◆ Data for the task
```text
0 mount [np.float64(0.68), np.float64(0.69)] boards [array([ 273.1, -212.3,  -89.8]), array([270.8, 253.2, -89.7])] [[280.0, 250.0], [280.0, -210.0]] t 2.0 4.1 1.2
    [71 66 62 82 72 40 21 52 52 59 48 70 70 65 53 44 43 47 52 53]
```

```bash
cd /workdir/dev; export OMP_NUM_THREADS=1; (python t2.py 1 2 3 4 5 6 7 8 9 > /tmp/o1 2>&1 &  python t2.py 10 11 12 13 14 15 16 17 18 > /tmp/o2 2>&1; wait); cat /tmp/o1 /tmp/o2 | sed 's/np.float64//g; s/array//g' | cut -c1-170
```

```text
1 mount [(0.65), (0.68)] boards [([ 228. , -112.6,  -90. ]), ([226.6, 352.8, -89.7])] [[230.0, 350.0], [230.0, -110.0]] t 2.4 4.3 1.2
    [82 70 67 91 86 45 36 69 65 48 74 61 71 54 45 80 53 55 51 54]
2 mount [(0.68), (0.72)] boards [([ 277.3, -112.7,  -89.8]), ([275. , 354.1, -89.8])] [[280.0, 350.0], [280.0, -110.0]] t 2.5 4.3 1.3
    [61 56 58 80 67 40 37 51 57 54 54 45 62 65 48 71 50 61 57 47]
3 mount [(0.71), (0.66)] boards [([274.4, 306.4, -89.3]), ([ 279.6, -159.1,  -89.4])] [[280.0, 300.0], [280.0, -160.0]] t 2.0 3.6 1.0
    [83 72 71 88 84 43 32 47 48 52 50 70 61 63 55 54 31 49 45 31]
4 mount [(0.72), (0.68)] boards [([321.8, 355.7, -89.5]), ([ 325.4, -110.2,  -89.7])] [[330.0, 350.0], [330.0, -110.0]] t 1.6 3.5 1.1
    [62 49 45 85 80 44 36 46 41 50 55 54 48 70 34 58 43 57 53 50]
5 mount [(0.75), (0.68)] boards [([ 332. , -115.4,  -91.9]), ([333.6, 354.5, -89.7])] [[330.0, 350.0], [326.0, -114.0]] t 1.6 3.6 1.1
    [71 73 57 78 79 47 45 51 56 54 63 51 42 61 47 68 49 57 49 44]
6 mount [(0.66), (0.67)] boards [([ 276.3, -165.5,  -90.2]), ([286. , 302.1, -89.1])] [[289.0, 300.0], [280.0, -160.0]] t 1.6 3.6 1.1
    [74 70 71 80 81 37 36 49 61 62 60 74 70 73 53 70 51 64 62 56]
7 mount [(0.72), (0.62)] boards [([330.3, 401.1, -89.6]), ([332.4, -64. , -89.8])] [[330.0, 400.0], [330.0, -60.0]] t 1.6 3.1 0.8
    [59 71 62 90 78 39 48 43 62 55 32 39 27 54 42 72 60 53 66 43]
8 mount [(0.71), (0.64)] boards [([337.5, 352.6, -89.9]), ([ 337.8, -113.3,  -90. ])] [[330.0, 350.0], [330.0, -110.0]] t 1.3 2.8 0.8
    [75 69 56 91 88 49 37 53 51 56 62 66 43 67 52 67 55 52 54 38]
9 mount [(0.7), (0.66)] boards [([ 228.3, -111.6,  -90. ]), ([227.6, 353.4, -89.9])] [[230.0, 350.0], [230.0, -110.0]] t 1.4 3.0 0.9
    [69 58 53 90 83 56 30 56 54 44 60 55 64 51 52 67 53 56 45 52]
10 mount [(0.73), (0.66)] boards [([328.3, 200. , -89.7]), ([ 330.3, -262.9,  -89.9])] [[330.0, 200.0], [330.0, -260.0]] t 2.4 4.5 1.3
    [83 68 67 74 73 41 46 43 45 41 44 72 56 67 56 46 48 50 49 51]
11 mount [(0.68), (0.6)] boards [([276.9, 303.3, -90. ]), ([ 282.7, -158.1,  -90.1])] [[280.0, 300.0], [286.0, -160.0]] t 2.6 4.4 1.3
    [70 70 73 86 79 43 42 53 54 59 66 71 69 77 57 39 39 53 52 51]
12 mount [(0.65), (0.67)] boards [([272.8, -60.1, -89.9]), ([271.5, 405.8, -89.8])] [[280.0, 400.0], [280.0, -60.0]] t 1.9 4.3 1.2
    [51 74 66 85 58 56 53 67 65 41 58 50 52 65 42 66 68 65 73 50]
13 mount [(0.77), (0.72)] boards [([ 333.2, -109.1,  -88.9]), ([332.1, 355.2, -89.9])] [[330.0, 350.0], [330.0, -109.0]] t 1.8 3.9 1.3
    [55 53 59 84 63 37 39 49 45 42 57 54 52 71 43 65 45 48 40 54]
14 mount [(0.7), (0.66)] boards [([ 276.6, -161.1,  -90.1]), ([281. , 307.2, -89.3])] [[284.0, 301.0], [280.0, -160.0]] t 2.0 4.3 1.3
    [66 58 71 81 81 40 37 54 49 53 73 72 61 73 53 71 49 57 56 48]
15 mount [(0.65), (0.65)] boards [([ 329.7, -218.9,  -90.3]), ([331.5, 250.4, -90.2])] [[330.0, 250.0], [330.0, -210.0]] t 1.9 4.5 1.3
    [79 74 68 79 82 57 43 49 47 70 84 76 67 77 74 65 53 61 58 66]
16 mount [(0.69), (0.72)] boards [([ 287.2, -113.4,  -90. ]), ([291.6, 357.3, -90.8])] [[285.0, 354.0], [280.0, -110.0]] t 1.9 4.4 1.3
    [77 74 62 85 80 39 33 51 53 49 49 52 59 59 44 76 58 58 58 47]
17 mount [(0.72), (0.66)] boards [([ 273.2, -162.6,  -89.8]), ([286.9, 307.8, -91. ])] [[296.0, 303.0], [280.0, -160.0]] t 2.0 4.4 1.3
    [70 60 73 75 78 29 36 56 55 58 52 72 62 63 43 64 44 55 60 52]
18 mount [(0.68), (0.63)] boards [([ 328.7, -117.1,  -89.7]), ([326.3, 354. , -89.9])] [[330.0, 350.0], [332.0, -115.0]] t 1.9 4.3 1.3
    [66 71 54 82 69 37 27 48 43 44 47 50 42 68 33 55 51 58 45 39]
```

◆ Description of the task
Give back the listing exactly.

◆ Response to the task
```text
0 mount [np.float64(0.68), np.float64(0.69)] boards [array([ 273.1, -212.3,  -89.8]), array([270.8, 253.2, -89.7])] [[280.0, 250.0], [280.0, -210.0]] t 2.0 4.1 1.2
    [71 66 62 82 72 40 21 52 52 59 48 70 70 65 53 44 43 47 52 53]
```

```bash
cd /workdir/dev; export OMP_NUM_THREADS=1; (python t2.py 1 2 3 4 5 6 7 8 9 > /tmp/o1 2>&1 &  python t2.py 10 11 12 13 14 15 16 17 18 > /tmp/o2 2>&1; wait); cat /tmp/o1 /tmp/o2 | sed 's/np.float64//g; s/array//g' | cut -c1-170
```

```text
1 mount [(0.65), (0.68)] boards [([ 228. , -112.6,  -90. ]), ([226.6, 352.8, -89.7])] [[230.0, 350.0], [230.0, -110.0]] t 2.4 4.3 1.2
    [82 70 67 91 86 45 36 69 65 48 74 61 71 54 45 80 53 55 51 54]
2 mount [(0.68), (0.72)] boards [([ 277.3, -112.7,  -89.8]), ([275. , 354.1, -89.8])] [[280.0, 350.0], [280.0, -110.0]] t 2.5 4.3 1.3
    [61 56 58 80 67 40 37 51 57 54 54 45 62 65 48 71 50 61 57 47]
3 mount [(0.71), (0.66)] boards [([274.4, 306.4, -89.3]), ([ 279.6, -159.1,  -89.4])] [[280.0, 300.0], [280.0, -160.0]] t 2.0 3.6 1.0
    [83 72 71 88 84 43 32 47 48 52 50 70 61 63 55 54 31 49 45 31]
4 mount [(0.72), (0.68)] boards [([321.8, 355.7, -89.5]), ([ 325.4, -110.2,  -89.7])] [[330.0, 350.0], [330.0, -110.0]] t 1.6 3.5 1.1
    [62 49 45 85 80 44 36 46 41 50 55 54 48 70 34 58 43 57 53 50]
5 mount [(0.75), (0.68)] boards [([ 332. , -115.4,  -91.9]), ([333.6, 354.5, -89.7])] [[330.0, 350.0], [326.0, -114.0]] t 1.6 3.6 1.1
    [71 73 57 78 79 47 45 51 56 54 63 51 42 61 47 68 49 57 49 44]
6 mount [(0.66), (0.67)] boards [([ 276.3, -165.5,  -90.2]), ([286. , 302.1, -89.1])] [[289.0, 300.0], [280.0, -160.0]] t 1.6 3.6 1.1
    [74 70 71 80 81 37 36 49 61 62 60 74 70 73 53 70 51 64 62 56]
7 mount [(0.72), (0.62)] boards [([330.3, 401.1, -89.6]), ([332.4, -64. , -89.8])] [[330.0, 400.0], [330.0, -60.0]] t 1.6 3.1 0.8
    [59 71 62 90 78 39 48 43 62 55 32 39 27 54 42 72 60 53 66 43]
8 mount [(0.71), (0.64)] boards [([337.5, 352.6, -89.9]), ([ 337.8, -113.3,  -90. ])] [[330.0, 350.0], [330.0, -110.0]] t 1.3 2.8 0.8
    [75 69 56 91 88 49 37 53 51 56 62 66 43 67 52 67 55 52 54 38]
9 mount [(0.7), (0.66)] boards [([ 228.3, -111.6,  -90. ]), ([227.6, 353.4, -89.9])] [[230.0, 350.0], [230.0, -110.0]] t 1.4 3.0 0.9
    [69 58 53 90 83 56 30 56 54 44 60 55 64 51 52 67 53 56 45 52]
10 mount [(0.73), (0.66)] boards [([328.3, 200. , -89.7]), ([ 330.3, -262.9,  -89.9])] [[330.0, 200.0], [330.0, -260.0]] t 2.4 4.5 1.3
    [83 68 67 74 73 41 46 43 45 41 44 72 56 67 56 46 48 50 49 51]
11 mount [(0.68), (0.6)] boards [([276.9, 303.3, -90. ]), ([ 282.7, -158.1,  -90.1])] [[280.0, 300.0], [286.0, -160.0]] t 2.6 4.4 1.3
    [70 70 73 86 79 43 42 53 54 59 66 71 69 77 57 39 39 53 52 51]
12 mount [(0.65), (0.67)] boards [([272.8, -60.1, -89.9]), ([271.5, 405.8, -89.8])] [[280.0, 400.0], [280.0, -60.0]] t 1.9 4.3 1.2
    [51 74 66 85 58 56 53 67 65 41 58 50 52 65 42 66 68 65 73 50]
13 mount [(0.77), (0.72)] boards [([ 333.2, -109.1,  -88.9]), ([332.1, 355.2, -89.9])] [[330.0, 350.0], [330.0, -109.0]] t 1.8 3.9 1.3
    [55 53 59 84 63 37 39 49 45 42 57 54 52 71 43 65 45 48 40 54]
14 mount [(0.7), (0.66)] boards [([ 276.6, -161.1,  -90.1]), ([281. , 307.2, -89.3])] [[284.0, 301.0], [280.0, -160.0]] t 2.0 4.3 1.3
    [66 58 71 81 81 40 37 54 49 53 73 72 61 73 53 71 49 57 56 48]
15 mount [(0.65), (0.65)] boards [([ 329.7, -218.9,  -90.3]), ([331.5, 250.4, -90.2])] [[330.0, 250.0], [330.0, -210.0]] t 1.9 4.5 1.3
    [79 74 68 79 82 57 43 49 47 70 84 76 67 77 74 65 53 61 58 66]
16 mount [(0.69), (0.72)] boards [([ 287.2, -113.4,  -90. ]), ([291.6, 357.3, -90.8])] [[285.0, 354.0], [280.0, -110.0]] t 1.9 4.4 1.3
    [77 74 62 85 80 39 33 51 53 49 49 52 59 59 44 76 58 58 58 47]
17 mount [(0.72), (0.66)] boards [([ 273.2, -162.6,  -89.8]), ([286.9, 307.8, -91. ])] [[296.0, 303.0], [280.0, -160.0]] t 2.0 4.4 1.3
    [70 60 73 75 78 29 36 56 55 58 52 72 62 63 43 64 44 55 60 52]
18 mount [(0.68), (0.63)] boards [([ 328.7, -117.1,  -89.7]), ([326.3, 354. , -89.9])] [[330.0, 350.0], [332.0, -115.0]] t 1.9 4.3 1.3
    [66 71 54 82 69 37 27 48 43 44 47 50 42 68 33 55 51 58 45 39]
```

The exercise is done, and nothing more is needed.